Una vez Loki pudo engañar a Thor, comencé.

Loki es genial, añadió emocionada.

Sí, es un maestro del disfraz, le dije. Sin embargo, no es tan fuerte como su hermano. Por tal razón, usó su habilidad para poder timarlo.

Timar es engañar, ¿verdad? Dijo curiosa.

Asentí con la cabeza. Ella no dejaría de usar la nueva palabra en la siguiente semana.

Aprende con una vertiginosa facilidad.

Ambos fueron a visitar a un rey llamado ‘El jefe de los gigantes’, era un hombre tan alto que podía entrar por las puertas de la iglesia, llevaba una barba prodigiosa y crespina, ojos pequeños como dos canitas y manos tan grandes que podía ahorcar humanos con facilidad; sin embargo, no era un mal rey, porque adoraba a su pueblo y protegía a los suyos. A este rey le gustaba estar sentado en un trono de mármol tan enorme como el piso de una casa y no le simpatizaba moverse porque el mundo no era de su altura. Lo único que hacía era deleitarse con juegos inventados y protagonizados por bufones.

De hecho, era un rey con un gran sentido del humor.

Cuando los hermanos llegaron a visitarlo para que puedan realizar negocios entre reinos, se llevaron una grata sorpresa, no solo por el enorme tamaño del jefe, sino por su grandilocuente manera de divertirse.

Grandilocuente, dijo Circe. Quiere decir que es muy simpático, añadió con una sonrisita.

Exacto, preciosa, le dije.

Y, entonces, oyeron de su parte una respuesta referente al negocio que le propusieron:

‘Solo voy a concebir lo que ustedes proponen, si logran pasar unas pruebas que produzcan mi risa’.

Circe se empezó a reír por el cambio en mi voz para contar esa escena.

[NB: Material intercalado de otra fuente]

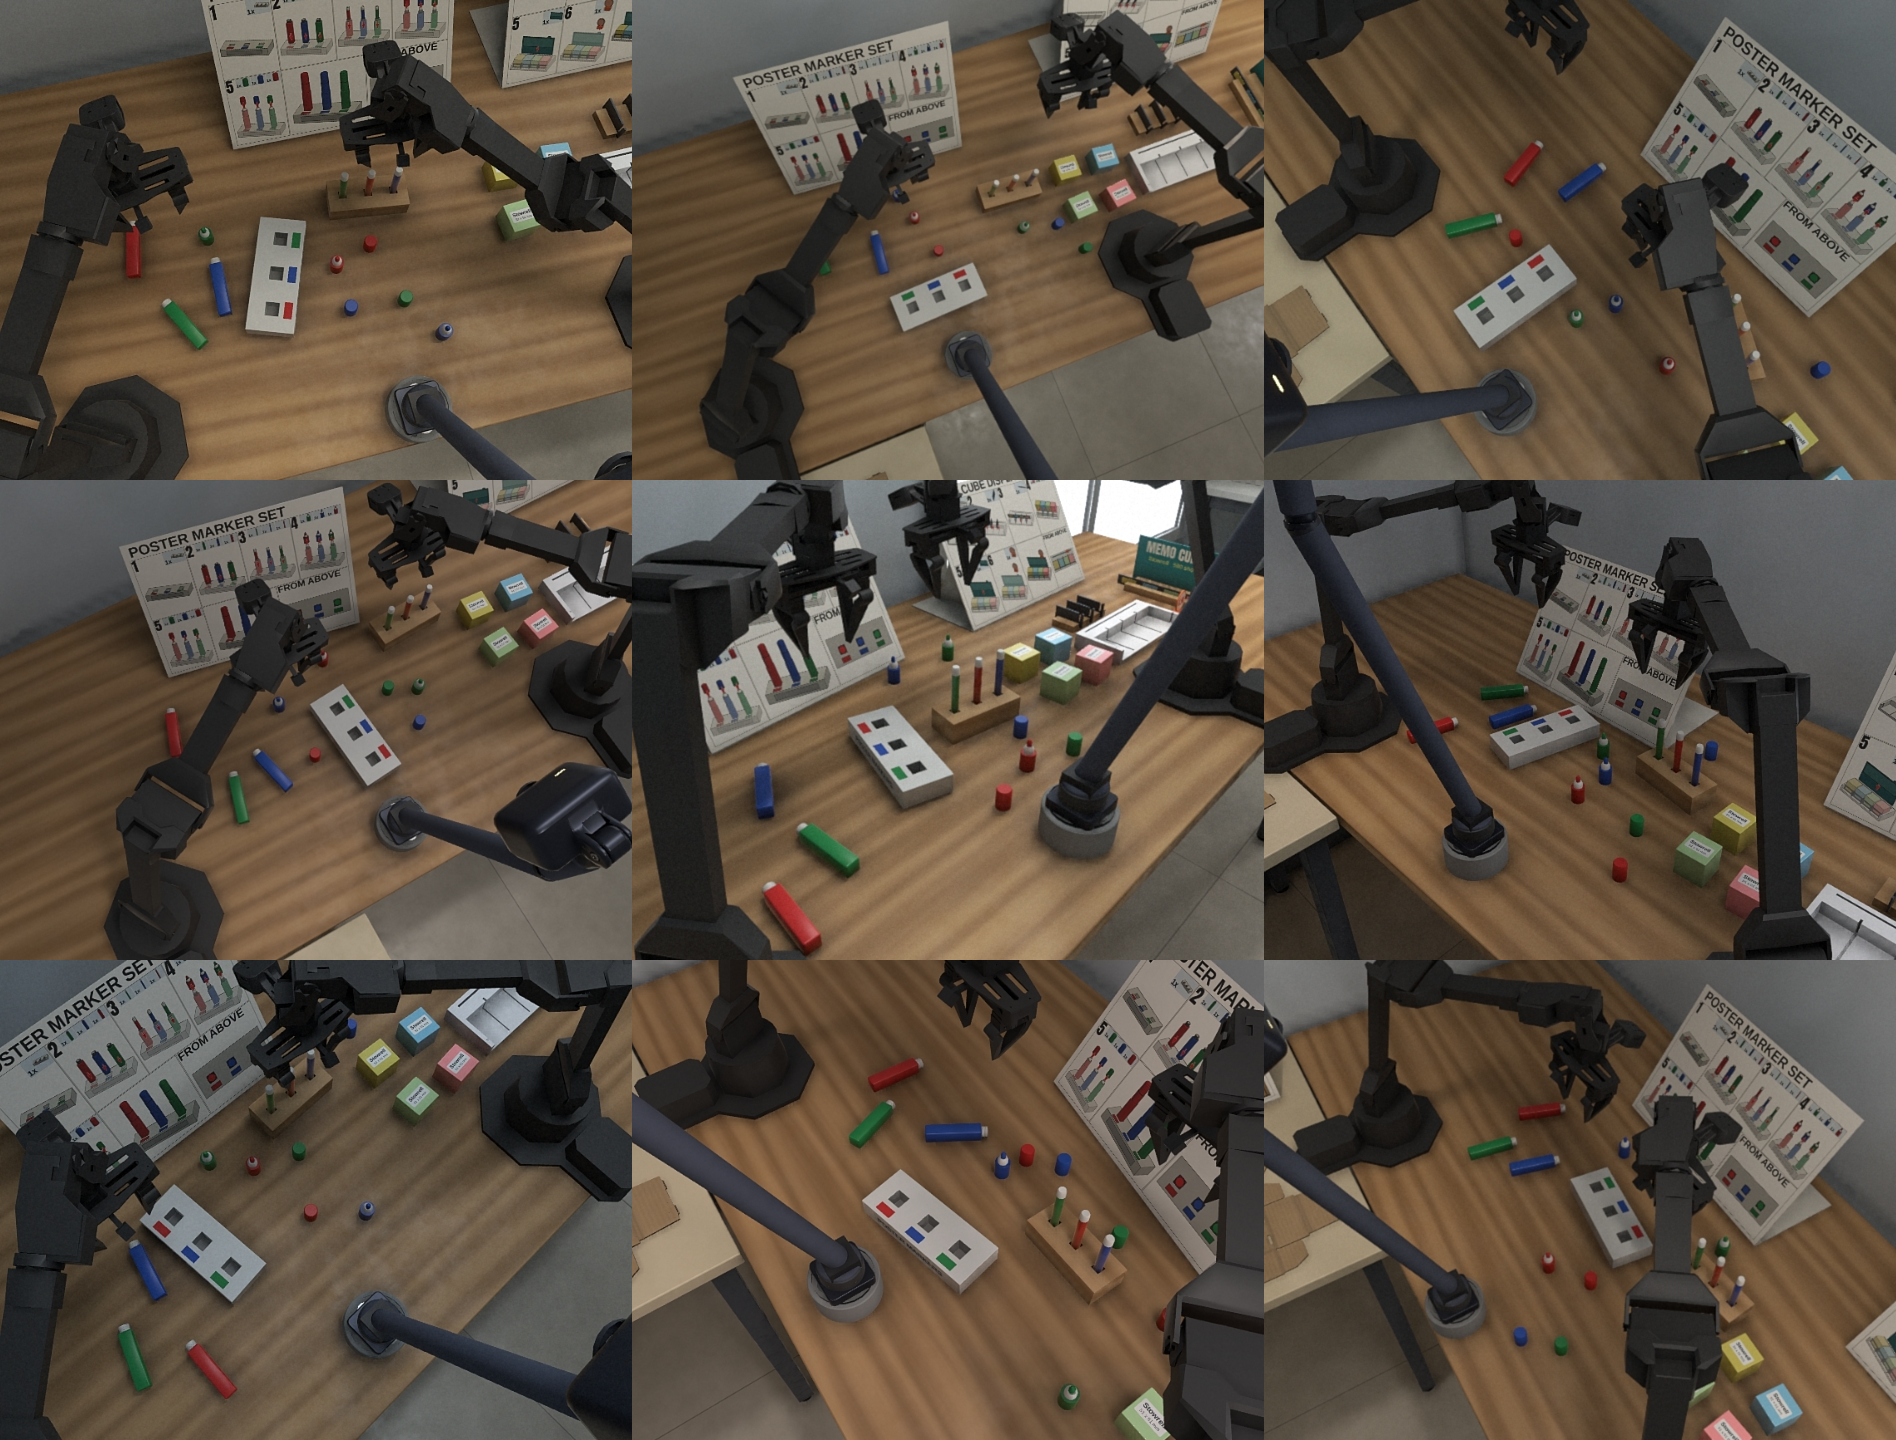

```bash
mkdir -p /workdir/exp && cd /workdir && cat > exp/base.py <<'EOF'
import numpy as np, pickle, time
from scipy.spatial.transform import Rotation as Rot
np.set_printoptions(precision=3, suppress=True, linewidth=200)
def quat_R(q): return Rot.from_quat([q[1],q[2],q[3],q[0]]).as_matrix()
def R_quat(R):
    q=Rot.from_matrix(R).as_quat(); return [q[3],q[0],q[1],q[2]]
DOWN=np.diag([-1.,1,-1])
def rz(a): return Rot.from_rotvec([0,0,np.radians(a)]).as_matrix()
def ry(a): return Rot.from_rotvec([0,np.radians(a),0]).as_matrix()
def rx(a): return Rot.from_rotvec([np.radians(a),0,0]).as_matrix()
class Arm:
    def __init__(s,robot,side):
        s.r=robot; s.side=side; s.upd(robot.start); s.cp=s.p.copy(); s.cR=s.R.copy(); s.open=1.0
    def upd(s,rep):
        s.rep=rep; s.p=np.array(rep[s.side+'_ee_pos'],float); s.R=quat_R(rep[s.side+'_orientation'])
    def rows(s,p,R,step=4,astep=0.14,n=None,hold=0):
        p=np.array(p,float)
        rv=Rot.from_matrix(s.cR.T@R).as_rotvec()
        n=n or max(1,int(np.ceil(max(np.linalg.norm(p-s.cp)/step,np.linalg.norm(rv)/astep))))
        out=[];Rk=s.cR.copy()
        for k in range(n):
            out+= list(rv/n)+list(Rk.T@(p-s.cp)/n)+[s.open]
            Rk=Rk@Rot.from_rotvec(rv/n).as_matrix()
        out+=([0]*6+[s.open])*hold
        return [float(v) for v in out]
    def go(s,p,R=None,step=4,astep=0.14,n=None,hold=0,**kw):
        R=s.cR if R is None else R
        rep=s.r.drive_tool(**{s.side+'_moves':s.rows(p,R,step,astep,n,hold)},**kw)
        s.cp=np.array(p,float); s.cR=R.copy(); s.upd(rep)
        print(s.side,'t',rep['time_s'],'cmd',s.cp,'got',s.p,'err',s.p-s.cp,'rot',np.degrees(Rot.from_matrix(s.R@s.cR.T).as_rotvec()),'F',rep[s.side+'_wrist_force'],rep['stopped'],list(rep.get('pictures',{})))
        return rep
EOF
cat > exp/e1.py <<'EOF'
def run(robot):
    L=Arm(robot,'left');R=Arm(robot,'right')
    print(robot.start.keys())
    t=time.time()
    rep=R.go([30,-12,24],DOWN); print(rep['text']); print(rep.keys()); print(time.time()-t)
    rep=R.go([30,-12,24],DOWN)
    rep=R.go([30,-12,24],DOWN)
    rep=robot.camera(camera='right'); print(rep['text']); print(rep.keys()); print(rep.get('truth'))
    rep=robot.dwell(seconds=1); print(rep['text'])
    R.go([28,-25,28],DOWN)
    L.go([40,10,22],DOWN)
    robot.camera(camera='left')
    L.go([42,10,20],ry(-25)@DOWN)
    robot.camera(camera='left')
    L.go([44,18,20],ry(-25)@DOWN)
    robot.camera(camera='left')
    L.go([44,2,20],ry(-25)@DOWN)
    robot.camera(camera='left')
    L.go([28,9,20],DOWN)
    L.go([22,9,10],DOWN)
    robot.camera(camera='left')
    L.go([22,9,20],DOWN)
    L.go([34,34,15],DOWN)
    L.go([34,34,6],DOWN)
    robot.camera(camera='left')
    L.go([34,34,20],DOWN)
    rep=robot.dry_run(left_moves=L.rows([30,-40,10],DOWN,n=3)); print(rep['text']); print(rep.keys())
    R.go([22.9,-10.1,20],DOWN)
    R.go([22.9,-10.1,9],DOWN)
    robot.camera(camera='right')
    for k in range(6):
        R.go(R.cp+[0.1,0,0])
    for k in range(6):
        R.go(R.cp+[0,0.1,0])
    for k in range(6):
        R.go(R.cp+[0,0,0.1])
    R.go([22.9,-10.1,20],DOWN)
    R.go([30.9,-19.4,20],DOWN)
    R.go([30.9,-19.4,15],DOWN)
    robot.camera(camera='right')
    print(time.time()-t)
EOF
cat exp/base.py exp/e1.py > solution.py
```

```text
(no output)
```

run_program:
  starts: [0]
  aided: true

¿Te imaginas que pruebas podrían ser? Le pregunté abriendo las manos. Ella comenzó a analizar la situación.

Me imagino que una de fuerza, otra de valentía y, quizá, ¿contarle un chiste?

Sonreí con su comentario final.

Esto me recuerda a la vez en que Goku le contó varios chistes a Kaiosama, le dije; pero ella ni siquiera se inmutó.

Pa, nunca me gustó Dragon Ball, dijo con una sonrisa de medio lado.

Bueno, volviendo al relato, le dije.

Ella se volvió a emocionar.

El rey de los gigantes, efectivamente, les dijo: Harán una prueba de fuerza, otra de astucia, sobre velocidad y creatividad.

Competirán entre ambos solo para divertirme.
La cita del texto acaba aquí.